Ghost Cytometry - Revolutionizing Cell Sorting

Complex, heterogenous systems such as those in immunology, neuroscience, and development can be better understood by studying their associated cellular characteristics. This field has been called “cytometry”. Although this is a costly and time-consuming process, recently developed “ghost cytometry” offers quick and reliable methods to morphologically identify cells.

BD Vacutainer tubes, vacuum tubes for collecting blood samples in the lab. Image Credit: science photo / Shutterstock
BD Vacutainer tubes, vacuum tubes for collecting blood samples in the lab. Image Credit: science photo / Shutterstock.com

Drawbacks of Previous Methods

Immunophenotyping

Cytometry is an important field of study, with growing interest in cancer research. Analysis of subsets of cells by “immunophenotyping” detects differences in antigens, which can identify cancer cells in leukemia. This is used clinically to detect cancer and subclassify it. However, this method relies on the presence of a biological marker.

Flow cytometry

Examining cell morphology is another method of cell sorting which does not require the presence or discovery of a biological marker to classify cells. However, high quality, usable image construction is difficult and costly due the demands of continuous image acquisition, shutter rate, and frame rate. Secondly, the image then needs to be computationally reconstructed and analyzed, which is both expensive and laborious. Huge amounts of data produced by image flow cytometry (IFC), the widely used method to morphologically assess cancerous cells, are difficult to handle.

Ghost cytometry solves these problems by producing high quality images that can be sorted by machine learning.  

Ghost Cytometry - the Principle

Ghost imaging

Ghost cytometry does not not make an image in real-time but combines light emitted from fluorescence and machine learning to classify cells. Traditional “ghost imaging” is a technique by which an object is indirectly visualized by light where an image is indirectly produced by the correlations between two light beams.

The object of interest is moved across a static optical structure. Fluorophores in the object of interest are thus excited, and  a single pixel detector measures the intensities of the fluorophores as one combined temporal waveform. The temporal waveform that is produced is the result of an interaction between the intensity distribution of the optical structure and of the moving object.

Image reconstruction

Like the name, the image reconstruction in ghost cytometry shares roots with ghost imaging. Once the single pixel detector has absorbed the signals from the optical pattern, the image is computationally recovered using a special algorithm.
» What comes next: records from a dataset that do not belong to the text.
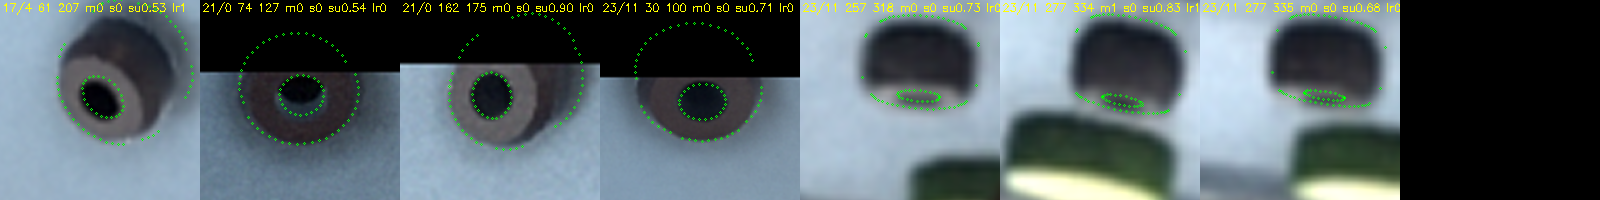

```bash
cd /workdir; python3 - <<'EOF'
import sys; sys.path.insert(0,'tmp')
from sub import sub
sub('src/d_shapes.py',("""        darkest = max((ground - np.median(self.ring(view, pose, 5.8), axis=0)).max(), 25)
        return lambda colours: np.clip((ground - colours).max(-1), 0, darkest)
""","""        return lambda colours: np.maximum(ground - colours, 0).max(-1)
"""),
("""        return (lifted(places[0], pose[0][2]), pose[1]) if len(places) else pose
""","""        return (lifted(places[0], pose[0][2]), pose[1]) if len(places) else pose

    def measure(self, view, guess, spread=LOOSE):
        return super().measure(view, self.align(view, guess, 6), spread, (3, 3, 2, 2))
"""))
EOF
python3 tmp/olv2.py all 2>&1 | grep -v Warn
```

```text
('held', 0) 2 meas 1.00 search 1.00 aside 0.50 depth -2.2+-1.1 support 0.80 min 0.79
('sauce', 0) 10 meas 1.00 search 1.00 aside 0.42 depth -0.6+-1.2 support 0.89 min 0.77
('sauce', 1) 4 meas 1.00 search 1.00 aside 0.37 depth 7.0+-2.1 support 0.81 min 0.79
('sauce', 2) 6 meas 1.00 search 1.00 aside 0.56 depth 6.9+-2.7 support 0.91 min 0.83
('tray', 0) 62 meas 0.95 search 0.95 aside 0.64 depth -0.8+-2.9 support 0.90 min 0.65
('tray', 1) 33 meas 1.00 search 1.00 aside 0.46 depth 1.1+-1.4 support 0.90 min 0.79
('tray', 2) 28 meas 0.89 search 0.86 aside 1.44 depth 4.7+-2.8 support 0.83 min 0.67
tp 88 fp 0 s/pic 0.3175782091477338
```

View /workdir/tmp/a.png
The image reconstruction in ghost cytometry is up to 10,000 times faster than in ghost imaging.

Machine Learning

Handling large data

One of the defining factors of ghost cytometry is that the images are analyzed in real time. While new technologies allow data to be collected at high accuracy, the sheer volume of information can be difficult to handle. To retrieve usable information from the ghost cytometry image, Ota and colleagues used machine learning.

Support vector machine

To avoid massive amounts of data, only the waveform data was kept and not necessarily transformed into an image. This method works for machine learning models. The type of machine learning used is called “support vector machine” (SVM), where the algorithm is shown examples of each cell type and then it constructs a model that can distinguish cells into one of those two cell types.

In ghost cytometry, this enables real-time classification of cells by computer based on the wavelengths emitted. This removes the reliance on human competence, massively expanding the potential use of ghost cytometry.

Applications

To ensure their ghost cytometry method was viable, Ota and colleagues tested the method on pancreatic cancer cells. The ghost cytometer could distinguish between cancerous and non-cancerous cells, even when these were similar in size, fluorescent intensity, and morphological features.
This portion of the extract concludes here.